Ground 12 is effectively subsumed by ground 13, the gravamen of which is that the trial judge erred in failing to direct the jury that the appellant would not be guilty of the offence if the appellant honestly believed that he had reasonable grounds for serving the demands which he did and that the use of menaces was proper.
In the course of his charge, his Honour said:
A demand will be unwarranted unless the person making the demand does so in the belief (a) that he has reasonable grounds for making it and (b) that the use of menaces by him was a proper – meaning for these purposes a lawful and not criminal – in reinforcing the demand … This element therefore is concerned with the accused’s state of mind. Demand with menaces would be unwarranted unless the demander genuinely believes that person making the demand and that it is proper to reinforce it with menaces. ‘Proper’ is a word of wide meaning, but does not include an act which is unlawful. The test is, did the accused believe that it was proper in the sense of lawful, to employ menaces to reinforce his demand in all the circumstances. … It’s important when considering this element to remember that the question is whether the demander believed he had a reasonable and proper ground for his demand. It is his state of mind that is all important, not whether or not you, the jury, believe there are reasonable grounds for that belief. Remember there is no onus on the accused to establish their state of mind …
So far, his Honour’s directions were unimpeachable. Unfortunately, he continued:
The burden of proof is on the prosecution to establish beyond reasonable doubt that the accused had a guilty intent. It would do that by proving beyond reasonable doubt that the accused (a) did not have reasonable grounds of making the demand or (b) did not believe that the use of menaces by him was a proper means of reinforcing the demand.
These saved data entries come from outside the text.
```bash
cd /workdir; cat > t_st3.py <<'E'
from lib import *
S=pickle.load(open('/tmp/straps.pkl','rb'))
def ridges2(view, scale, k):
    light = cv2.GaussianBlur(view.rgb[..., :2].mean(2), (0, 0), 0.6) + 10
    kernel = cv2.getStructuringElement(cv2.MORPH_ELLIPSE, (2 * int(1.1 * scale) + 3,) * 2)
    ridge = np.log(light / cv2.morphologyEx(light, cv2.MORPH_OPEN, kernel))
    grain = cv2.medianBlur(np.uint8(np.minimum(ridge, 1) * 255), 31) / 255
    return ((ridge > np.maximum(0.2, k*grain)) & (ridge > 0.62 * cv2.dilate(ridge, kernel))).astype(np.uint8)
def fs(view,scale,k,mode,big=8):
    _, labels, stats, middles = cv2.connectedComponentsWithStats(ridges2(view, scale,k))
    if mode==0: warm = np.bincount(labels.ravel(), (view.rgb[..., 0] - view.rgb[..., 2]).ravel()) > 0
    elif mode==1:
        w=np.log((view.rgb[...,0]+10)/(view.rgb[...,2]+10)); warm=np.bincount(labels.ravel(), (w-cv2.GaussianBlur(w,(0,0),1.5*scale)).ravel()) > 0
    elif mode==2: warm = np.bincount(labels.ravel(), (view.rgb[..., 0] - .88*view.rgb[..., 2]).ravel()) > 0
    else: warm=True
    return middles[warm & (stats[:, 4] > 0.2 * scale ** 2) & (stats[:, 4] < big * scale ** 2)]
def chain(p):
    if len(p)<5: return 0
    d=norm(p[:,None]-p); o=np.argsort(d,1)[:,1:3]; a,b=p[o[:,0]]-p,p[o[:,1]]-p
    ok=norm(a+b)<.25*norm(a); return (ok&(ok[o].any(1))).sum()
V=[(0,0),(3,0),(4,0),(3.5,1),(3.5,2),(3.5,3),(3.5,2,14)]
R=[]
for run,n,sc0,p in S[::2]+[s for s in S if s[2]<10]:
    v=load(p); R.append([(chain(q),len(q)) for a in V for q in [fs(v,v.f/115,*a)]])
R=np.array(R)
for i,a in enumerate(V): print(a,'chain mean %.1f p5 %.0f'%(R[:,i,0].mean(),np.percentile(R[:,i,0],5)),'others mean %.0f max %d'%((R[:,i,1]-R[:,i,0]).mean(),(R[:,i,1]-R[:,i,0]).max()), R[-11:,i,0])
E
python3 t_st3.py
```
His Honour reinforced his direction by saying at a later stage the element the Crown was obliged to prove was that the appellant ‘accompanied his demand with menaces and … that it was an unwarranted demand in that he either (a) did not have reasonable grounds for making it; or (b) did not believe that the use of menaces was a proper means of reinforcing it.’
The Crown was obliged to prove that the accused did not have reasonable grounds for making the demand or did not believe that the use of menaces was a proper means of reinforcing the demand. So much is apparent from s 87 of the Crimes Act 1958. The trial judge did say at one point that the Crown was required to prove that the accused did not believe he had reasonable grounds for making the
demand, but on two other occasions he said to the jury that it was sufficient for the Crown to prove that the accused did not have reasonable grounds for making the demand. The jury may well have taken the reiterated incorrect statement as being the law. Accordingly, I am o f the opinion that the trial miscarried.
For the foregoing reasons I am of the opinion that the appeal should be allowed and the conviction sustained by the appellant in the court below should be quashed. As the appellant has served the sentence imposed upon him, there is no utility in ordering a retrial. Accordingly I would direct that a verdict of acquittal be entered.
The verdict is not to be taken as a vindication of the position adopted by the appellant. Rather, it is simply a reflection of an error in the charge combined with the fact that the sentence has been served.
BONGIORNO JA:
I agree with the disposition proposed by Buchanan JA for the reasons his Honour has given.
WILLIAMS AJA:
I too agree.
BUCHANAN JA:
The order of the Court will be that the appeal is allowed, the conviction sustained by the appellant in the Court below is quashed and it is ordered that a verdict of acquittal be entered.